This wooden stair case build by The Wood Joint in Durban was a tricky one. The client was a committee member on the body corporate for a small block of flats in Durban. There were about 4 units in the block and the existing steel fire escape had rusted to a point where it was unsafe. So first we had to remove the steel structure. With a little help from my friends, we came in and chemical anchored stainless eyes into the wall on both sides above the steel platform you see in the pics. From there we rigged up some climbing equipment to be safe and started cutting sections out of the steel structure and lowering them slowly to the ground. We had to cut small sections as the steel was 10mm thick and we didn’t want to damage the walls, windows or doors on the way down. We managed to get most of it down in one day with a small piece remaining for day two. We battled slightly in getting the main support off as the sewage pipes had been installed after the steel so we had to cut the steel out around the pipes so as not to damage the pipes. In removing it we inadvertently damaged a corner of the wall as the rawl bolts there were quite large, rusted and pretty much part of the building by now. We patched that using structural grout which was hard and strong enough to support our main beam to.
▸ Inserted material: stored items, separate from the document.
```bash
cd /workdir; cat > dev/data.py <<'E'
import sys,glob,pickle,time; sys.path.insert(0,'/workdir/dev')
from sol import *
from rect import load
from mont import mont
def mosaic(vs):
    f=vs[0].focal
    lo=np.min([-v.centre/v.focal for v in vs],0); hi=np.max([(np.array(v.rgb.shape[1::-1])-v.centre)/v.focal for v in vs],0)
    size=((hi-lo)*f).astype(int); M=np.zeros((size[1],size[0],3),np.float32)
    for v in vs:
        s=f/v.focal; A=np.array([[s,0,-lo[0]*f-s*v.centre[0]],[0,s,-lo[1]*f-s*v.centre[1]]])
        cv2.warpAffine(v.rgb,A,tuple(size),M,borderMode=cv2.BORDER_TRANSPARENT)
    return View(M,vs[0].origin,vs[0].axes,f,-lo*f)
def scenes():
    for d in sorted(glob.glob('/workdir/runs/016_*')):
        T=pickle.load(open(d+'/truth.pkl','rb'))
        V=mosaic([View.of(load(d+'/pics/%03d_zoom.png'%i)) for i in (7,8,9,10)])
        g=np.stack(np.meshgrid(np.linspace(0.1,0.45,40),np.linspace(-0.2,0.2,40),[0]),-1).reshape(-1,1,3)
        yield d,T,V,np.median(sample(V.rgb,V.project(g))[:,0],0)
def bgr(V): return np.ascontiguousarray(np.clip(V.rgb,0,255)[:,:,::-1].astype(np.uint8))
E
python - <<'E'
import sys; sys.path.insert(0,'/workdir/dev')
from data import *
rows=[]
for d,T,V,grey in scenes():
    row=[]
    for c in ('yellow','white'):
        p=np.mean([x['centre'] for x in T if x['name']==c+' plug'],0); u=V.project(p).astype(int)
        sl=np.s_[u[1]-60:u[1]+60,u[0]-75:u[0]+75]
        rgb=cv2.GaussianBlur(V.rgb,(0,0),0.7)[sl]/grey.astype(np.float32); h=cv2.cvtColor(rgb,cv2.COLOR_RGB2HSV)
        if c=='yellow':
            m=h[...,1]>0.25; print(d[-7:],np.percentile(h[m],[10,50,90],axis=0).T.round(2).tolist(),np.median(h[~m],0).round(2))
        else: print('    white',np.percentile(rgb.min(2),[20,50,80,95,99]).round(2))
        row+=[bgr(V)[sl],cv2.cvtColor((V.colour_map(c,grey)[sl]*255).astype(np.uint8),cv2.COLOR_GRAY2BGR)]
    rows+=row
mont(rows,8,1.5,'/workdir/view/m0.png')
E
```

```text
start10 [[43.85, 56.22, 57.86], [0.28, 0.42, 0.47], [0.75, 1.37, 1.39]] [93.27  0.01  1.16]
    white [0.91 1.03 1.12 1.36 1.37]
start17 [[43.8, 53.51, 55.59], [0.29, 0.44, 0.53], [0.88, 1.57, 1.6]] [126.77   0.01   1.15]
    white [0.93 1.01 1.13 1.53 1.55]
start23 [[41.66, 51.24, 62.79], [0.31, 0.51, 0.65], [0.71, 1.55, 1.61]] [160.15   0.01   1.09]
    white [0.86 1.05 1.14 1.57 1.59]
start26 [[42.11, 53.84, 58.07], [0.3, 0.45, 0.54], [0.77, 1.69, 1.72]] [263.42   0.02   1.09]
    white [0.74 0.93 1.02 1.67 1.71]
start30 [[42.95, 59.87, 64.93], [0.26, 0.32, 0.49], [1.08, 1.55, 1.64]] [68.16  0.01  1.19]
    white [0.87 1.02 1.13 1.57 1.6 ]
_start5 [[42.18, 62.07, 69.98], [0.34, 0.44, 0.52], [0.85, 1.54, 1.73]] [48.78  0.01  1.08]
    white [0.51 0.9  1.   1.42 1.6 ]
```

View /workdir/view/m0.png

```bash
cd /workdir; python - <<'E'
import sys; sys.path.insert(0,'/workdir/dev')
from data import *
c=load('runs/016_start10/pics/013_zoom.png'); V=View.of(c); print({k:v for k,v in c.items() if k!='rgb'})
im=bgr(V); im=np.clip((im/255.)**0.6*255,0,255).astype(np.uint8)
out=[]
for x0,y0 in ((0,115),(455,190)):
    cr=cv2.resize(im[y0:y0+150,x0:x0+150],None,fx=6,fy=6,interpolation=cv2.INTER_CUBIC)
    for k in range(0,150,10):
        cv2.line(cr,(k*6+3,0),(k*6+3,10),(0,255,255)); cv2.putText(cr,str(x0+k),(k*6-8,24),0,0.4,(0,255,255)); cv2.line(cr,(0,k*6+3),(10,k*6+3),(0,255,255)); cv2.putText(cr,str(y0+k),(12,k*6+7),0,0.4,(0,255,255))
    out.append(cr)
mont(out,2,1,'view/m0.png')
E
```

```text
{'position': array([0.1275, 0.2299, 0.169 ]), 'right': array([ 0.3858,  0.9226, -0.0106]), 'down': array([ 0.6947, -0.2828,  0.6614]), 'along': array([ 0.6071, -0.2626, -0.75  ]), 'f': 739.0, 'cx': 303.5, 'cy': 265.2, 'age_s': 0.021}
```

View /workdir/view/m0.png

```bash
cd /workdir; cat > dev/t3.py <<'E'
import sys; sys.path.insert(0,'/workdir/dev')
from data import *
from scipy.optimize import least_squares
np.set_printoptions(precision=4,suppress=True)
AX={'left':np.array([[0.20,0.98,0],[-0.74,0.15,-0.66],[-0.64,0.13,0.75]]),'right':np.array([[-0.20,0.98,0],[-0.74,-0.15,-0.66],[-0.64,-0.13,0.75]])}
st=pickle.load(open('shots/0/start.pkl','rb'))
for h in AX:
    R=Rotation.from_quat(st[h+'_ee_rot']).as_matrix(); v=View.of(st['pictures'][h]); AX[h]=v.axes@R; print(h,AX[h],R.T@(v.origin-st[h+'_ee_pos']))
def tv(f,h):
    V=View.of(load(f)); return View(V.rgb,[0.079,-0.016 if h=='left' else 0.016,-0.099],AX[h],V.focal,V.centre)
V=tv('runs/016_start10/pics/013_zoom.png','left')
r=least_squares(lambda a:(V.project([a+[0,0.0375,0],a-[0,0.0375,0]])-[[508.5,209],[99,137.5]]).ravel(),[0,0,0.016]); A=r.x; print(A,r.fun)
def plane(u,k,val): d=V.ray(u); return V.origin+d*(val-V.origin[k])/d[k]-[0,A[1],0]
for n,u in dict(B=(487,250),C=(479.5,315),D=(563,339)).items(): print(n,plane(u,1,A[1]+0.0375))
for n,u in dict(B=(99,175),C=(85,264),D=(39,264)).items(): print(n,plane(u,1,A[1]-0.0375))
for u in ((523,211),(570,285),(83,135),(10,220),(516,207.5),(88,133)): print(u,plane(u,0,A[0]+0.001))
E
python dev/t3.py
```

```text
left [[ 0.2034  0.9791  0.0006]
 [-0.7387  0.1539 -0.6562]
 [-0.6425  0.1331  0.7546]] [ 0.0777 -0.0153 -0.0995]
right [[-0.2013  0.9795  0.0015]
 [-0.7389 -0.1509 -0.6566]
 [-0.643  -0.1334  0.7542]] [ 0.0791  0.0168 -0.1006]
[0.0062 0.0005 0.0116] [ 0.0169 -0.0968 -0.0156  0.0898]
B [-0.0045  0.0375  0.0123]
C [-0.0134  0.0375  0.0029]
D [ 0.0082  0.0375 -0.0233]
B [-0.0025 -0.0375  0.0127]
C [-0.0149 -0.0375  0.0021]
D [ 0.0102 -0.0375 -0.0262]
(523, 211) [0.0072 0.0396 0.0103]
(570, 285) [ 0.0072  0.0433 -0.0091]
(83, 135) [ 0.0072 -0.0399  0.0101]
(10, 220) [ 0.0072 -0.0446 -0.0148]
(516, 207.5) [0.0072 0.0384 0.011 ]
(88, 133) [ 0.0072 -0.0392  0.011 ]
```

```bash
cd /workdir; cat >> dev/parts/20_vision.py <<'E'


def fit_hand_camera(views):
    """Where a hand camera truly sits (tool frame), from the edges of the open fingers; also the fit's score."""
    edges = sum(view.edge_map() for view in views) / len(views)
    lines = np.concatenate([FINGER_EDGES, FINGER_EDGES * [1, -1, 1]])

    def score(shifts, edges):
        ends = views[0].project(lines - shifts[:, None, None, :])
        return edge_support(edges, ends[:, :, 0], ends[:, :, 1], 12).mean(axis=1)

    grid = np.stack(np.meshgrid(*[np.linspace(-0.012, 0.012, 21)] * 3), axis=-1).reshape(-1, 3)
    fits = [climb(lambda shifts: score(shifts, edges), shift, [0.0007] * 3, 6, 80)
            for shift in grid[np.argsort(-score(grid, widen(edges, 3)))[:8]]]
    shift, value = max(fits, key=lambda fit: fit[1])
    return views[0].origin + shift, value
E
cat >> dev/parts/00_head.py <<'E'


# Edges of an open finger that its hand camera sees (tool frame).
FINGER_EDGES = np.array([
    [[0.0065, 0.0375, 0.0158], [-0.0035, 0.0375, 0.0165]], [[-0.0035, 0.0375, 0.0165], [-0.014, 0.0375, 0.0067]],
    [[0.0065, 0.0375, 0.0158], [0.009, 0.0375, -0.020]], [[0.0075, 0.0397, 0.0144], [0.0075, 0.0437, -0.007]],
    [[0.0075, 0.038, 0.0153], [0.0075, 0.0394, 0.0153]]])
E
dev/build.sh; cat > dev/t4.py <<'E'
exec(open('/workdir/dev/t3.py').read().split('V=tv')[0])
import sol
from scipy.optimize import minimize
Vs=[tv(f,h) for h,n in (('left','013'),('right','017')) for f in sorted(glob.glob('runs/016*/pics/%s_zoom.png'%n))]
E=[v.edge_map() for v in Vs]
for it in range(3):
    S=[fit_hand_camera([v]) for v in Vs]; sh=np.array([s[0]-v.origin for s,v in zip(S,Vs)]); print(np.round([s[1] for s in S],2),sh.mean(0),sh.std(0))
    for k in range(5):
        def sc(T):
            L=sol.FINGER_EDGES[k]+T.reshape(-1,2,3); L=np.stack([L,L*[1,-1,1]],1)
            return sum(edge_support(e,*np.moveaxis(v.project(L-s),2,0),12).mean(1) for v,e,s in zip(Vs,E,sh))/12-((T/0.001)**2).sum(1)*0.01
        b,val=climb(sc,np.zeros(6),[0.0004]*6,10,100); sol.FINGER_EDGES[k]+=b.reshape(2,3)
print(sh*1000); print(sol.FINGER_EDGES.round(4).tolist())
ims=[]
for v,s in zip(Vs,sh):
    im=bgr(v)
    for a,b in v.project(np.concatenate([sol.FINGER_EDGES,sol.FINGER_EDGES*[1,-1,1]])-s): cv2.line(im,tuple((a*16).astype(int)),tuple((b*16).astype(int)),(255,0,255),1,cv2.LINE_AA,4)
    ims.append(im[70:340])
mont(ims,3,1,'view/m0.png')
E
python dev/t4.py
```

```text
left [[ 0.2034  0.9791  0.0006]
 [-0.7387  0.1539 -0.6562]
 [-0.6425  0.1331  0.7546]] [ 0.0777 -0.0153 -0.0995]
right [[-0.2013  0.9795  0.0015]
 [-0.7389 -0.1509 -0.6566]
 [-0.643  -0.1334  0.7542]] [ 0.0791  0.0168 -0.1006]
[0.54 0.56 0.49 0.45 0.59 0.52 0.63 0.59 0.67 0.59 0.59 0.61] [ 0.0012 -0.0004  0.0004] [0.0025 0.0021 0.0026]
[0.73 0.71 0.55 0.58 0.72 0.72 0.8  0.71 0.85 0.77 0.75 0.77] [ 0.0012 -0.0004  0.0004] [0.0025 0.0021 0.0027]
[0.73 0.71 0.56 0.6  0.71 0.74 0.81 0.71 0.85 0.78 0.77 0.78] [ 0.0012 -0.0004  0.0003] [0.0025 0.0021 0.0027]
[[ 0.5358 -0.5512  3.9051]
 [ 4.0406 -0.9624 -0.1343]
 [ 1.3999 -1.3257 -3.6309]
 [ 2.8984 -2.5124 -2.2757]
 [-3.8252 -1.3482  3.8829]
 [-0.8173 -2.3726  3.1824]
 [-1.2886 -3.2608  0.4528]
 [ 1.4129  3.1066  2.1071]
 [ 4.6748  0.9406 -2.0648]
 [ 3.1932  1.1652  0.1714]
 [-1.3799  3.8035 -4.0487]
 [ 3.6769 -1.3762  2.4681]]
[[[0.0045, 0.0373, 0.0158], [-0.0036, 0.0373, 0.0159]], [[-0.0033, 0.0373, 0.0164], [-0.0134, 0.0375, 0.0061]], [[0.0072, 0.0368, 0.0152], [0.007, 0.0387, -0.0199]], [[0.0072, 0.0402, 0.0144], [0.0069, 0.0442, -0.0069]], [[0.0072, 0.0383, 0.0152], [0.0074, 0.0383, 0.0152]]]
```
With the steel gone, we set out to build a wooden stair case and landing that could act as a fire escape. The small landing part was easier enough and we canter levered it so as to keep our posts out of the way below for parking. In these smaller blocks of flats in Durban space is very limited so posts need to be kept well out the way of parking space. Because we were canter levering it we needed to use 30 x 140 joists of balau rather than our normal 30 x 102 joists.
The stringers for the stairs were also tricky as we had to follow the original line of the stringers because there was a window beneath that we couldn’t cover and we could only protrude to the end of the wall without obstructing the driveway. This resulted in our stringers being placed at 45 degrees which resulted in our risers being of equal length to our runs or treads. It is not ideal as it makes the stairs very steep but we had no option due to space and height. We were a total of about 4m in the air to the landing.
The treads went on alright, the balustrade too and we had to join the stringer on the outside with two independent posts to ground to support it as the timber we could get wasn’t long enough to run the full length of the stringer.
We went back there a year or two later as one of the treads had popped a screw. Sometimes the timber moves more than one wants it to and breaks the screw off. We do however put additional back up screws in each piece we secure so they are safe in the event that one screw does break.